Welcome, one and all, first-time readers and returning admirers. For some reason or another, you've stumbled upon the blog of Bree Brouwer, a blog that used to be titled "Princess Bree." Obviously, my title has changed for the better.

Why? One: my junior high/high school nickname was Princess, and that's just ridiculously in the past at this point. Two: I'm married now, and several of my friends have pointed out that I'm technically a queen rather than a princes ("Queen Bree" was been recommended to me as a possible blog title, which I have to admit I seriously considered for a while...). Three: I've changed; I am no longer the exact same person I was when Princess Bree was all the rage.

This all crossed my mind not five months after I had created my Princess Bree blogs at blogger.com and wordpress.com. And after I had already posted a few blogs here and there over those five months. Go figure.
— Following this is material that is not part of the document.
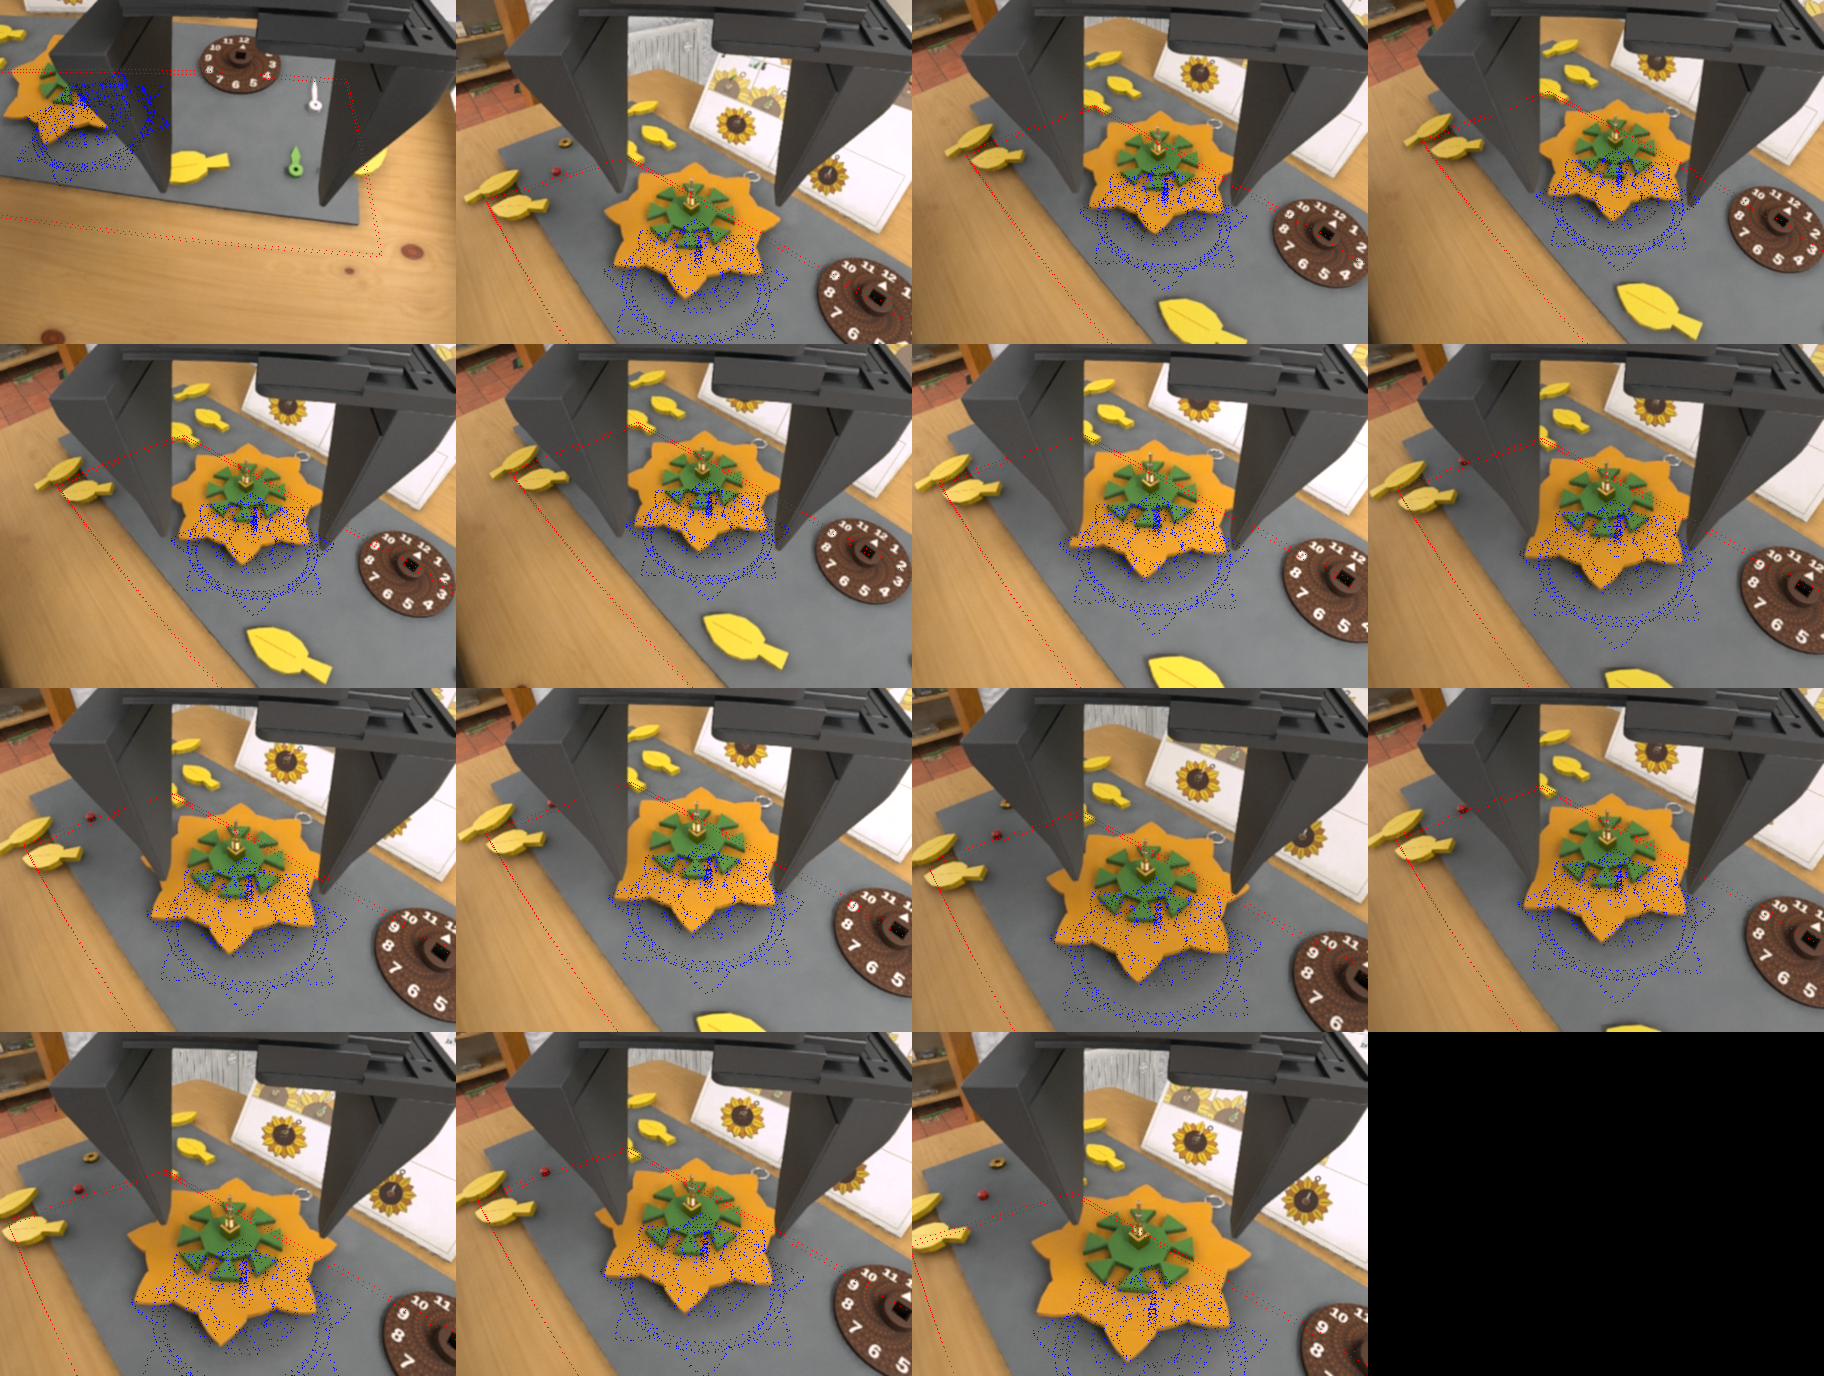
So what to do, my mind wondered. I wanted a new blog, something that encompassed every aspect of my life and described my entire being. That was the one thing I was certain of. However, I was not certain of a title. "Princess Bree" was certainly not a creative title, but it had suited my purpose at the time of its use. I needed something for now, to suit my purpose at this time in my life and hopefully for the next several years of my life, so I wouldn't have to go through this re-thinking and re-blogging process all over again.

Next came a lengthy, intense analysis of several blog title ideas and a final evaluation of a few favorites. And by lengthy I mean about an hour or two's worth of sitting on a couch in the coffee house with my laptop on my knees, picking apart every single title option and narrowing down why it would or would not work because of its possible connotations, denotations, and eventually inevitable descriptions of myself. Oh, the joy (or curse) of being an English major.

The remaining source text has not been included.